I needed a big sound. Something I couldn’t possibly sleep through. That’s when I saw my papier-mâché volcano from last month’s science fair, still on my desk. It was full of baking soda. So I got my dad’s coffeemaker, filled it with vinegar, and rigged it to the volcano with a plastic tube. I set the timer for 6:30 A.M., when the coffeemaker would release the vinegar into the volcano, causing a goop explosion. I put a chute at the base of the volcano to capture that goop.

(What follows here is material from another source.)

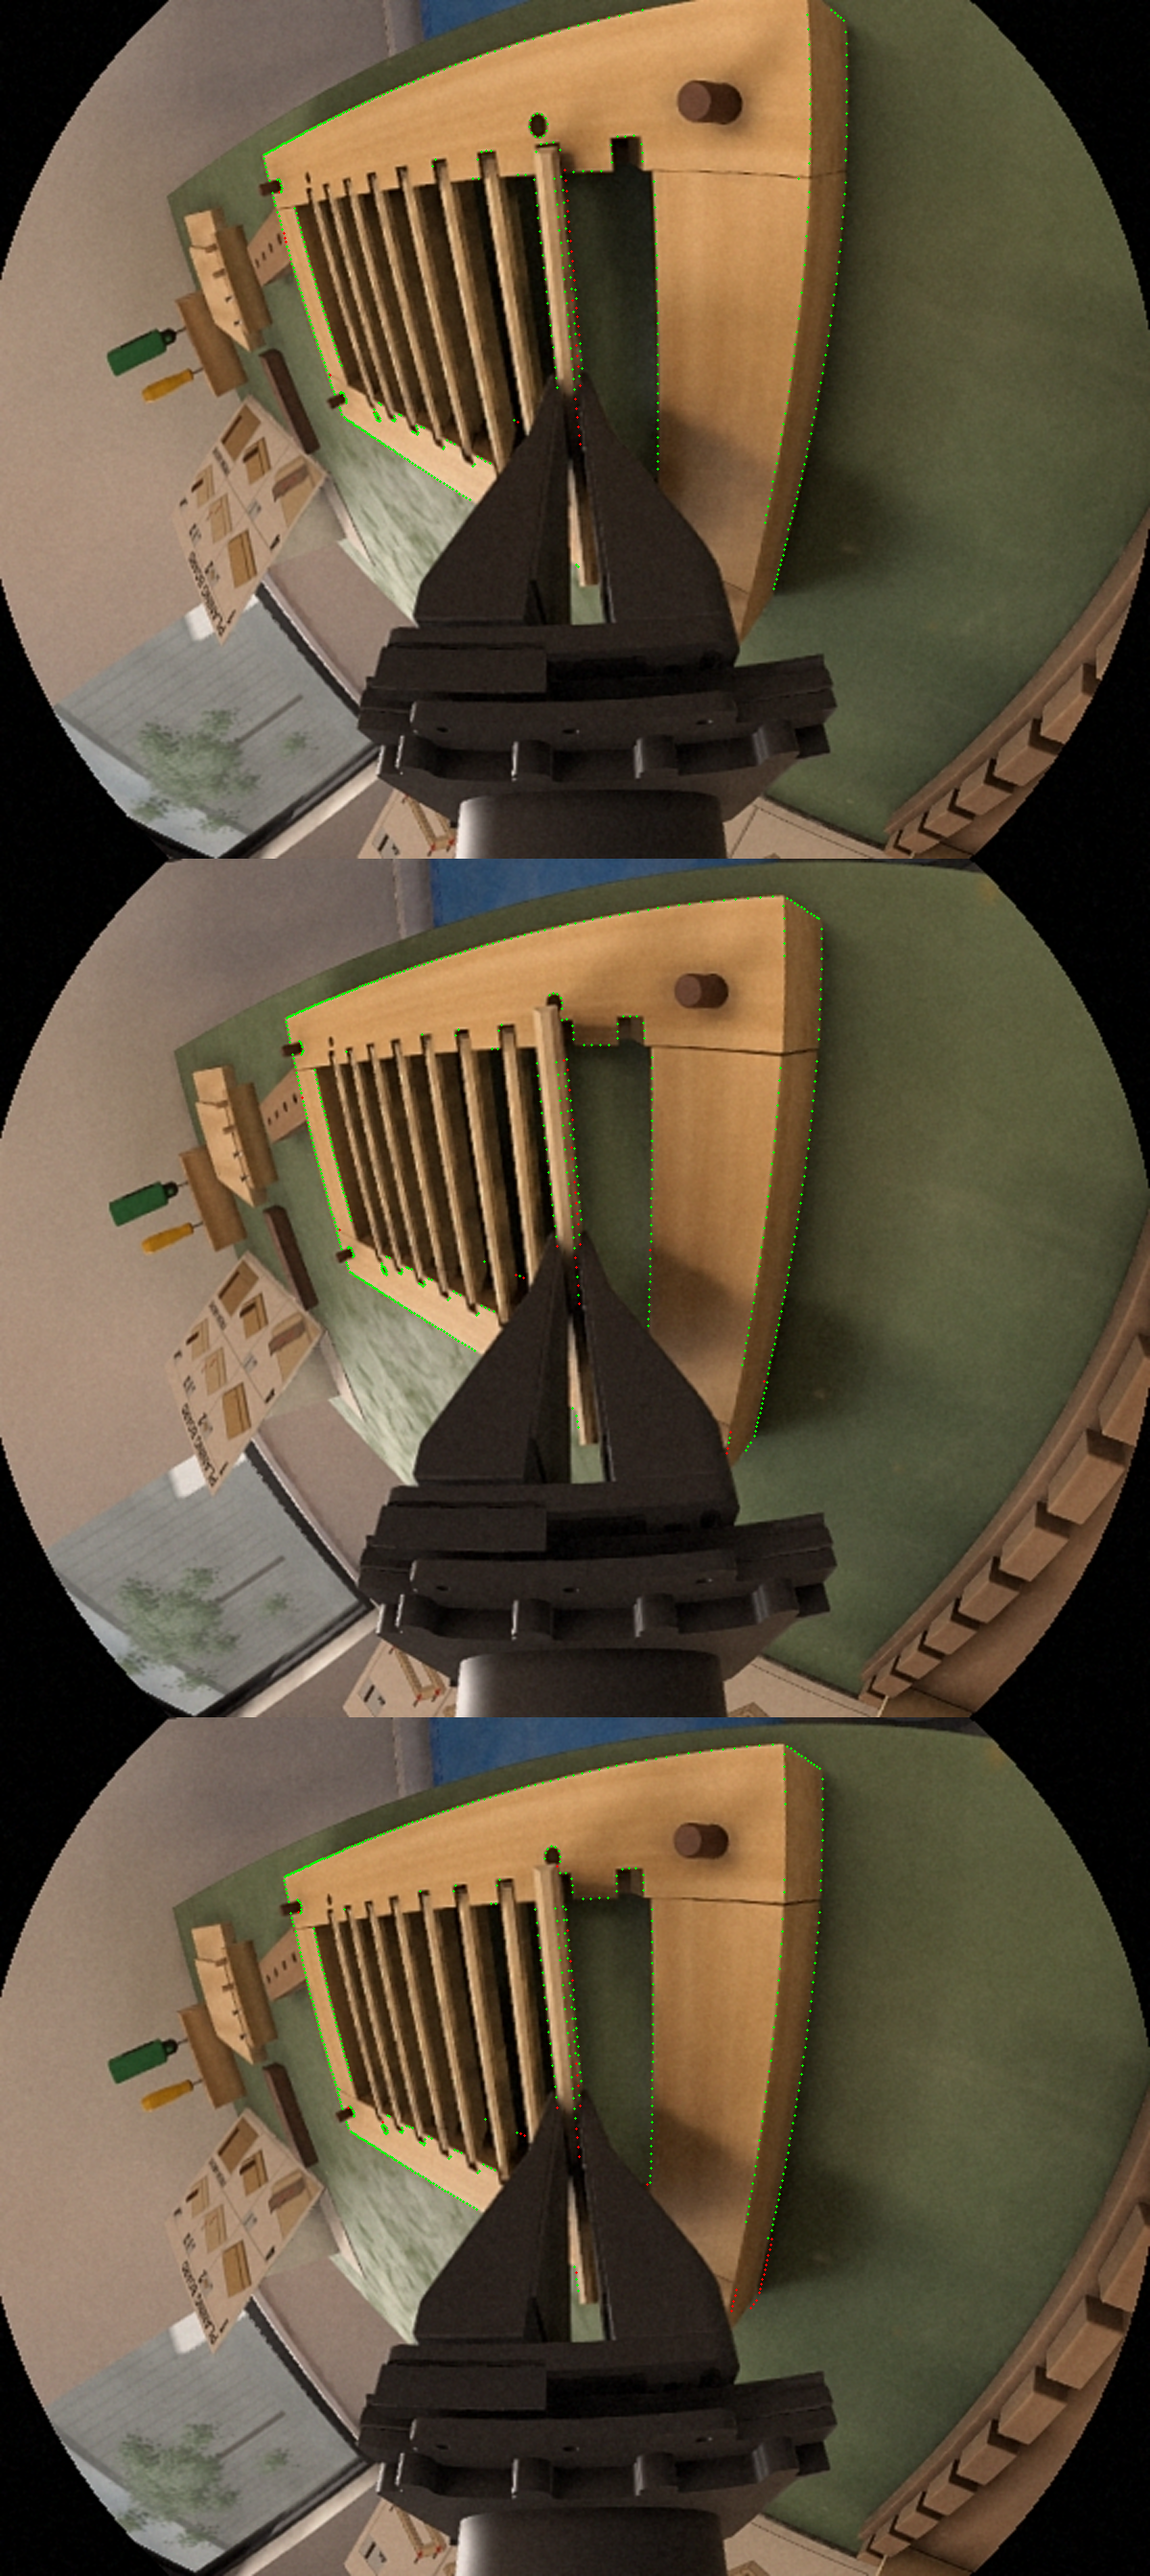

In the chute was a billiard ball, which would roll down toward a spring-loaded catapult on my chair. The catapult would release a big old plastic Ugliosaurus™—a fanged eagle crossed with a lion, bright-red.
Bang—when that baby hit the wall I’d have to be dead not to wake up. Foolproof, right?
Not quite. Around 6:28, I was in the middle of a nightmare. I’d had this dream way too many times: me, running through the jungle in a toga, chased by snarling, drooling, piglike beasts, whose screeches fill the smoky sky. Nice, huh? Usually I awake from this dream when a gap in the earth opens beneath my feet.
But this time, I fell in. Down into the darkness. To my death.
At the moment of contact, the Gaseous Giant burped in real life. The sound woke me up.
The coffeemaker-volcano alarm went off. And the Ugliosaurus whacked me between the eyes.
Which, in a nutshell, is how the worst morning of my life began. The last morning I would awaken in my own bed.
“@$%^&!” I screamed, which means I can’t tell you the actual words.
I sprang off my bed in agony. That was when I caught a glimpse of Red Beard on the sidewalk. Which caused me to drop to the floor, embarrassed to be seen, even by a wacked-out barefoot stranger. Unfortunately my butt landed squarely on a sharp Ugliosaurus wing, which made me scream again. That was way too much screaming for someone who just turned thirteen.
I lay there with gritted teeth, wishing I’d used the alarm clock. In my mind I saw Vanessa goading me: You think too much, Jack. Which she used to say about a hundred times a day. Maybe because I think too much. Always have.
I got off the floor, clutching my head. Red Beard was padding down the street, his feet slapping the pavement. “Next time, close your mouth,” I grumbled under my breath as I staggered to the bathroom.
I should have wondered who he was and why he was here. But I couldn’t stop thinking of my nightmare, which still lingered like the taste of moldy cheese. I tried to replace it with thoughts of math.